Strategic Move: Inox Clean acquires Vibrant Energy to strengthen its presence in the C&I segment

In a significant transaction in India’s renewable energy market, Inox Clean Energy Limited has completed the acquisition of Vibrant Energy, a Macquarie-backed renewable independent power producer focused on the commercial and industrial (C&I) segment. The deal, completed on April 1, 2026 at an enterprise value of about Rs 50 billion, adds 1,337 MW of diversified capacity to Inox Clean’s renewable base. Moreover, it provides the group with access to a contracted corporate renewable platform with long-tenure power purchase agreements (PPAs), marquee customers and a presence across multiple states.

For much of the past decade, renewable expansion has been driven largely by utility-scale projects backed by central and state procurement. While this model remains important, the market is now broadening. C&I consumers are emerging as a distinct source of demand, increasingly seeking direct renewable procurement through open access, captive structures, hybrid solutions and longer-duration bilateral arrangements.

In line with its larger ambition of building 10 GW of installed independent power producer (IPP) capacity by 2027-28. The addition of Vibrant Energy allows the company to strengthen its presence in the high-growth C&I segment while extending the scope of its integrated renewable platform.

Background

Vibrant Energy is a renewable IPP in the C&I segment, with a strategic focus on offsite open access projects, mainly in captive mode, while avoiding utility-scale discom procurement and rooftop solar. This positioning is significant as it clearly differentiates the platform from a conventional renewable developer.
According to reports, Vibrant has also begun moving towards more complex offerings such as hybrid projects and near-round-the-clock green power solutions.

By the time the acquisition was first announced in December 2025, the 1,337 MW platform reportedly included around 800 MW of operational assets, with the remaining under construction or development. The acquired assets are spread across states such as Madhya Pradesh, Maharashtra, Karnataka, Telangana and Andhra Pradesh. This lowers concentration risk, broadens exposure to various resource conditions and expands the range of markets in which the platform can serve corporate customers. According to the company’s press release, Vibrant has signed long-term PPAs with large C&I buyers including Amazon, Sify, Coca-Cola, UltraTech Cement and Laurus Labs.
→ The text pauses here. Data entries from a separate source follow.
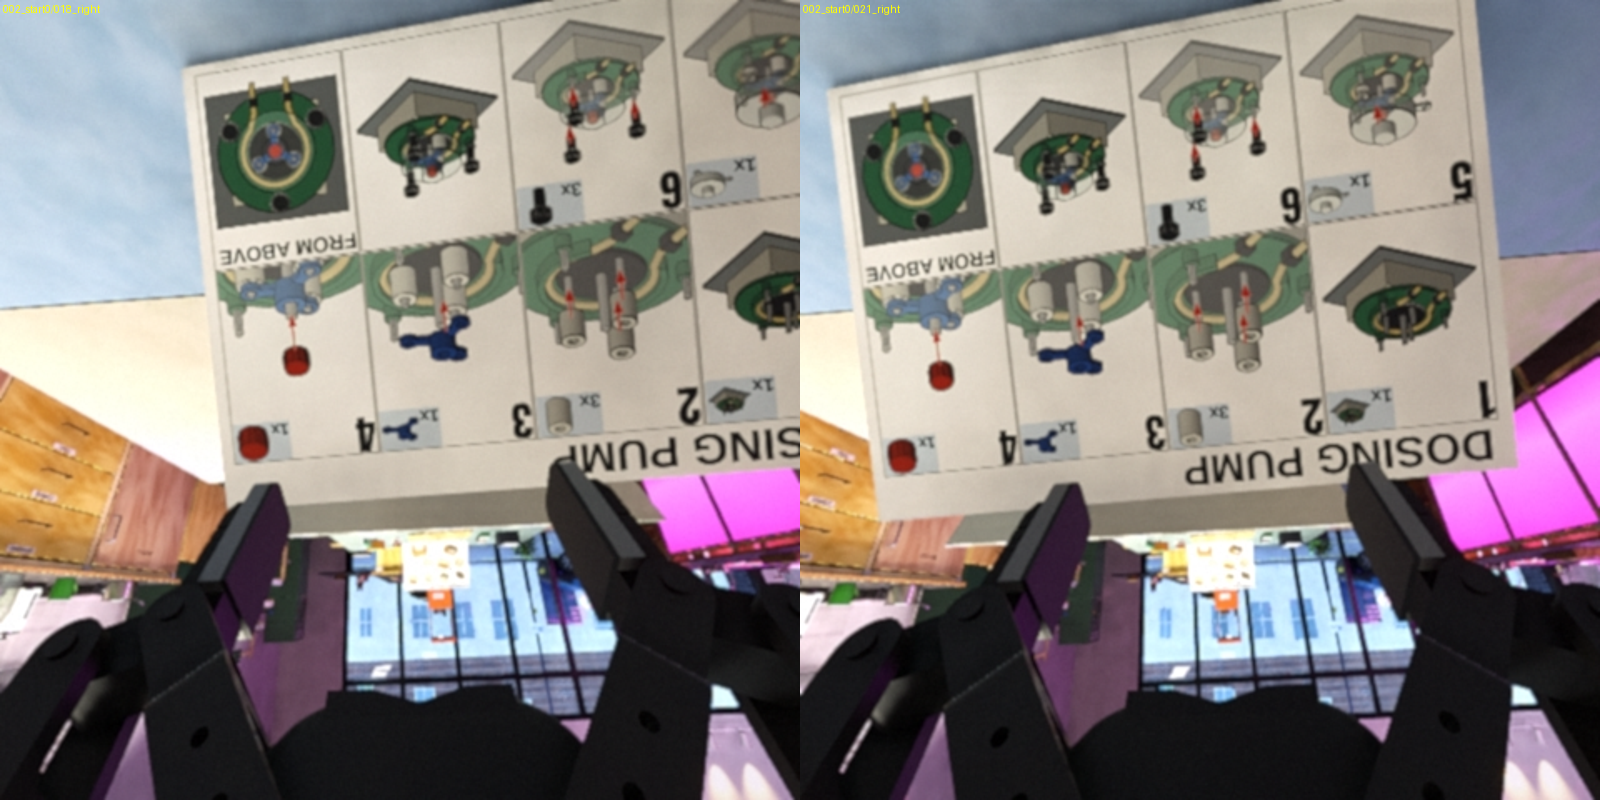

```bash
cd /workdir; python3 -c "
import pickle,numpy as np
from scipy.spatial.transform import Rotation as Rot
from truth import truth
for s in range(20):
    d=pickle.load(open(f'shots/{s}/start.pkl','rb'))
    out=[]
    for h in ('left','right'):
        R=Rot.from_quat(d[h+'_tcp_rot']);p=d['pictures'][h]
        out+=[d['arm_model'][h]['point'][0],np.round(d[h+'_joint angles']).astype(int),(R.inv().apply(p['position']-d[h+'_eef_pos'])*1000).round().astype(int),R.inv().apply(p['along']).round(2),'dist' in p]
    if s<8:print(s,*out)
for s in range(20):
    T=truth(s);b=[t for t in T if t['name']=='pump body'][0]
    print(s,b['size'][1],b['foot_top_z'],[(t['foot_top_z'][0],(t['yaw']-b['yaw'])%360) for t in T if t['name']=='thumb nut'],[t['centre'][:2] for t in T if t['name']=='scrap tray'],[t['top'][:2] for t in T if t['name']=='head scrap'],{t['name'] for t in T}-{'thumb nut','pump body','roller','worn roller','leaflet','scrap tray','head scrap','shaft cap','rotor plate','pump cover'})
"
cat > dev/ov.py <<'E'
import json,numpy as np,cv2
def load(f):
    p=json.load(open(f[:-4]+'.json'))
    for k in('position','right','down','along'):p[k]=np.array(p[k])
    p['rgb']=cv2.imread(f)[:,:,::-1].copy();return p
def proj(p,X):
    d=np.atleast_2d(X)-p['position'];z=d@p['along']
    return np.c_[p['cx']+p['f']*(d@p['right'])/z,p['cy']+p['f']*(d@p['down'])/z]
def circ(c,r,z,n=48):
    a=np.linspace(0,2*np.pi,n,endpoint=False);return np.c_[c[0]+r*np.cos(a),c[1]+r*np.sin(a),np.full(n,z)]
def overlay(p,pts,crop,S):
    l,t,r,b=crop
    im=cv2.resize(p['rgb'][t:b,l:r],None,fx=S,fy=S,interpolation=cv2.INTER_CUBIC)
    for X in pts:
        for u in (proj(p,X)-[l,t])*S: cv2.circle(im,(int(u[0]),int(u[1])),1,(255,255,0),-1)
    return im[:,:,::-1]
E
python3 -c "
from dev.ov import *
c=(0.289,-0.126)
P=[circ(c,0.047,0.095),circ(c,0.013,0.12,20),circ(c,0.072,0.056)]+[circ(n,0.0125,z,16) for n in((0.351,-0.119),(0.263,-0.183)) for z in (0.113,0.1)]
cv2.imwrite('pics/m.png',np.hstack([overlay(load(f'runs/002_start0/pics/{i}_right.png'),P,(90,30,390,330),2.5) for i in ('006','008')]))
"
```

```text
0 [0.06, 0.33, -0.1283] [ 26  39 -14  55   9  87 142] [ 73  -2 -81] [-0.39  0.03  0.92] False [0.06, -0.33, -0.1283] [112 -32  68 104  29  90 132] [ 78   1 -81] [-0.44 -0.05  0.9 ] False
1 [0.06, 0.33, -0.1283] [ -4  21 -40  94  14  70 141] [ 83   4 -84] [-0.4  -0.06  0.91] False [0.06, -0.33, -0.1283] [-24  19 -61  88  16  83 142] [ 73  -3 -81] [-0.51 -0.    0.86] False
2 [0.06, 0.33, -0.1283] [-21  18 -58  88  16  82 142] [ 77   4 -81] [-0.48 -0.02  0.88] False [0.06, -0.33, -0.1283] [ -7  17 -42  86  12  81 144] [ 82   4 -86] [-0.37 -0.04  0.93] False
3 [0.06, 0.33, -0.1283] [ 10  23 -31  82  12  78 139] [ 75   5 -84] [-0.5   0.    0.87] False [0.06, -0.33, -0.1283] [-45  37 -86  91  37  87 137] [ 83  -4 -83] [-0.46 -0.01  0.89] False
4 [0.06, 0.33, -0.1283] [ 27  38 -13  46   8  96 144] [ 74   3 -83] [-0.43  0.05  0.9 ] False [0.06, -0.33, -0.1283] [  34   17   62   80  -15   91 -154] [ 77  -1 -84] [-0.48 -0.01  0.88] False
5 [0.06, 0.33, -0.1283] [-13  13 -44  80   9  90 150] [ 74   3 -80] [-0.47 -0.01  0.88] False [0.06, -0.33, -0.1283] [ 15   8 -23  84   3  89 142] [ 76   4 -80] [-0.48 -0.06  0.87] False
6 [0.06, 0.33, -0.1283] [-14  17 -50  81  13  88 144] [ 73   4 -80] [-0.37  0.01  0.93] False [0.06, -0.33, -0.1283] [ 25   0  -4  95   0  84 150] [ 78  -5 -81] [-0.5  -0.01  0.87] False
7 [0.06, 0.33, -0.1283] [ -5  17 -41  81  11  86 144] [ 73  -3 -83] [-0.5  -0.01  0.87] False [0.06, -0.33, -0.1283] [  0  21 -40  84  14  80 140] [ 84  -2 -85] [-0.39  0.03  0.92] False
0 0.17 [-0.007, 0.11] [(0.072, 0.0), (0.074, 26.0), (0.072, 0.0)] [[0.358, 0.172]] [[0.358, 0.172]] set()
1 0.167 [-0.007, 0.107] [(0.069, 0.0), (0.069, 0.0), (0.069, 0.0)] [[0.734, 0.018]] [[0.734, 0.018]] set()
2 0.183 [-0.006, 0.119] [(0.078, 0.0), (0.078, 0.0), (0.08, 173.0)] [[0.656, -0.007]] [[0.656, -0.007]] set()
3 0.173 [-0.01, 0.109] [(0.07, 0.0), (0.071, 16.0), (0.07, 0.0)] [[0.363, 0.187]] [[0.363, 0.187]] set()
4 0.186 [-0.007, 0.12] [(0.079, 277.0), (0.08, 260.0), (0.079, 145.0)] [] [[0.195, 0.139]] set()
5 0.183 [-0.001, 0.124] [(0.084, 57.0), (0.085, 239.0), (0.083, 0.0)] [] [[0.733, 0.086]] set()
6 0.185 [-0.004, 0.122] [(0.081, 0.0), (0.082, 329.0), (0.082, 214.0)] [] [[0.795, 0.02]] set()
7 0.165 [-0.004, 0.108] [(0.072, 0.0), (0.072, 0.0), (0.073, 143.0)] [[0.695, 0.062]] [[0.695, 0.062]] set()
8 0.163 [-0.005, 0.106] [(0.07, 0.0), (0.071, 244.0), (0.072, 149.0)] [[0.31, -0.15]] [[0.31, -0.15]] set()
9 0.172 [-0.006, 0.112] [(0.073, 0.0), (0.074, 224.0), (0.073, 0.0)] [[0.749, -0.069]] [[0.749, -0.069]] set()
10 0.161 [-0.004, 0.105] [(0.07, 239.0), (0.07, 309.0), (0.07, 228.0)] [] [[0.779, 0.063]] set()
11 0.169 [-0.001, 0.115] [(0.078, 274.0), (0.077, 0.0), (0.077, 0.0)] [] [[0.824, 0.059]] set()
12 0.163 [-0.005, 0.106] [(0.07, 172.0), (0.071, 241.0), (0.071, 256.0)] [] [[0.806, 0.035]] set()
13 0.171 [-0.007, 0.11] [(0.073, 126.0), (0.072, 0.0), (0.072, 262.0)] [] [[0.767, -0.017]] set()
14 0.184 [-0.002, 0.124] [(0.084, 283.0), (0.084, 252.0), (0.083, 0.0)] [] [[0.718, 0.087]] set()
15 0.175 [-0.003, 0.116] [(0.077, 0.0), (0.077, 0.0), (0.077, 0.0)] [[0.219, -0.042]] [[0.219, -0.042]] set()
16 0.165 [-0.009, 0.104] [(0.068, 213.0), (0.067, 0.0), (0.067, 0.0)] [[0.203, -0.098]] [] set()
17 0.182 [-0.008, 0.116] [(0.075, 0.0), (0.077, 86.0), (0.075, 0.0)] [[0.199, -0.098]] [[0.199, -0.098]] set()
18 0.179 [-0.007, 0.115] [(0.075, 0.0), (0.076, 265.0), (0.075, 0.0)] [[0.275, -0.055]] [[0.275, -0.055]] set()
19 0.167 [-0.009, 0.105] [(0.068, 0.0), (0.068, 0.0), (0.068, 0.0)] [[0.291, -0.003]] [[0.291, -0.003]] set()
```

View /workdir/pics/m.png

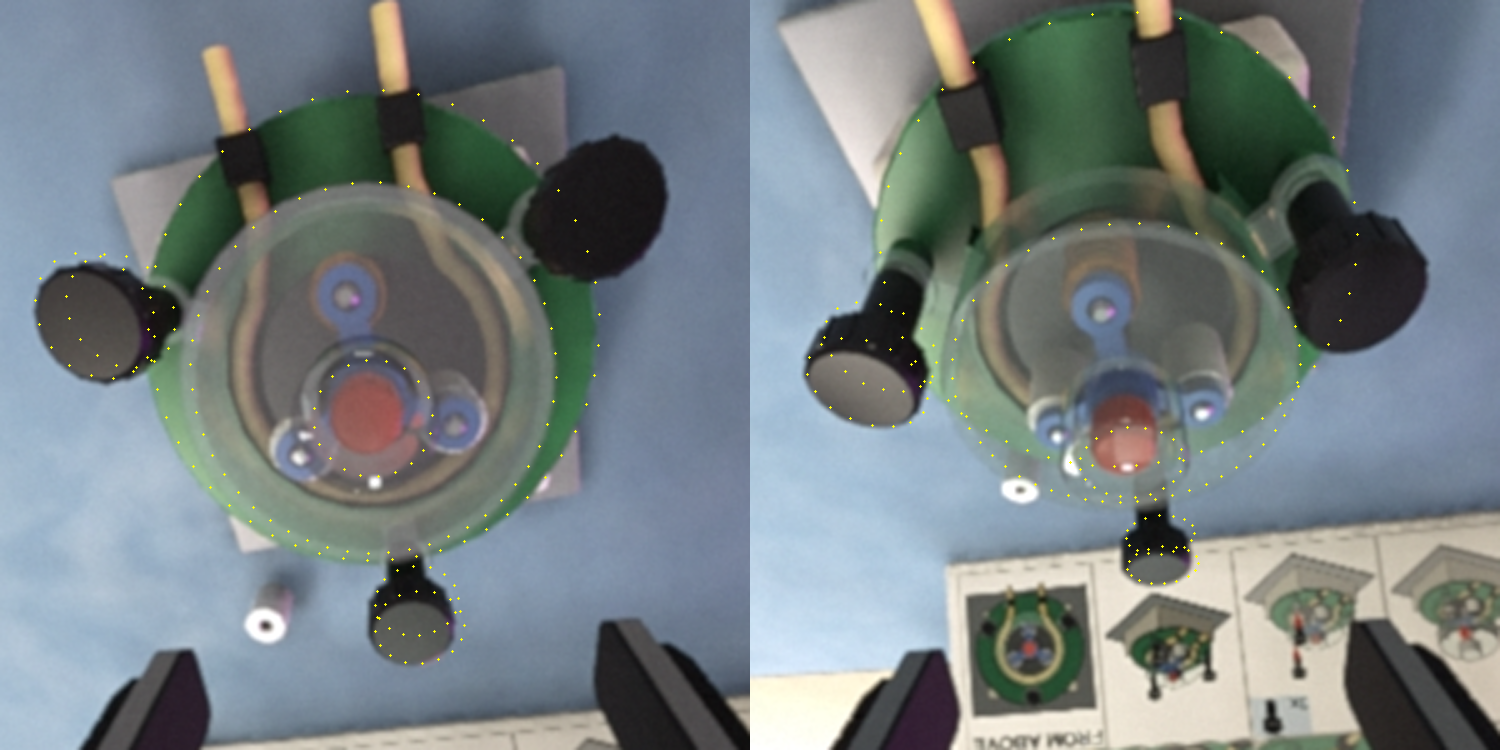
There is also a broader group context that helps explain the transaction. The wider INOXGFL ecosystem has been pursuing scale across renewable generation and related services. According to Inox Green’s 2024-25 annual report, its portfolio had reached 5.1 GW, including 3.5 GW of wind operations and maintenance (O&M) and 1.6 GWp of solar O&M contracts.

Deal insights

Commenting on the development, Devansh Jain, executive director, INOXGFL Group, said, “The successful completion of Vibrant Energy’s acquisition marks a pivotal step in scaling up Inox Clean’s renewable energy portfolio. This addition not only enhances our operational capacity but also strengthens our presence in the high-growth C&I segment, backed by long-term, high quality counterparties. As we accelerate towards our near-term capacity targets, we remain focused on building a deeply integrated and future-ready clean energy platform.”

Further in the press release, it was stated that Vibrant Energy’s PPAs carry a weighted average tenure of around 20 years and are backed by blue-chip C&I customers. Long-tenure contracts with high quality counterparties provide revenue visibility, reduce offtake risk and enhance the attractiveness of the asset from both an operating and valuation perspective.

That said, the deal is not without risk. A portion of the acquired portfolio remains under construction or development, which means execution risk has not disappeared. In addition, the C&I renewable business model remains tied to the economics of open access, the implementation of regulations at the state level, and the ability to structure commercially viable contracts.

Overall, the acquisition marks an important step for Inox Clean and a useful marker for the broader market. For the buyer, it provides immediate scale, a strong customer franchise and a more credible presence in the corporate renewables segment. For the market, it underlines the increasing importance of platform quality, contract duration and customer sophistication in determining strategic value. As India’s renewable sector evolves beyond capacity-led growth into a more differentiated and segmented market, transactions such as this are likely to become more common. The Vibrant acquisition, therefore, should be viewed not just as a capacity addition, but as a strategic move to the next stage of renewable market development.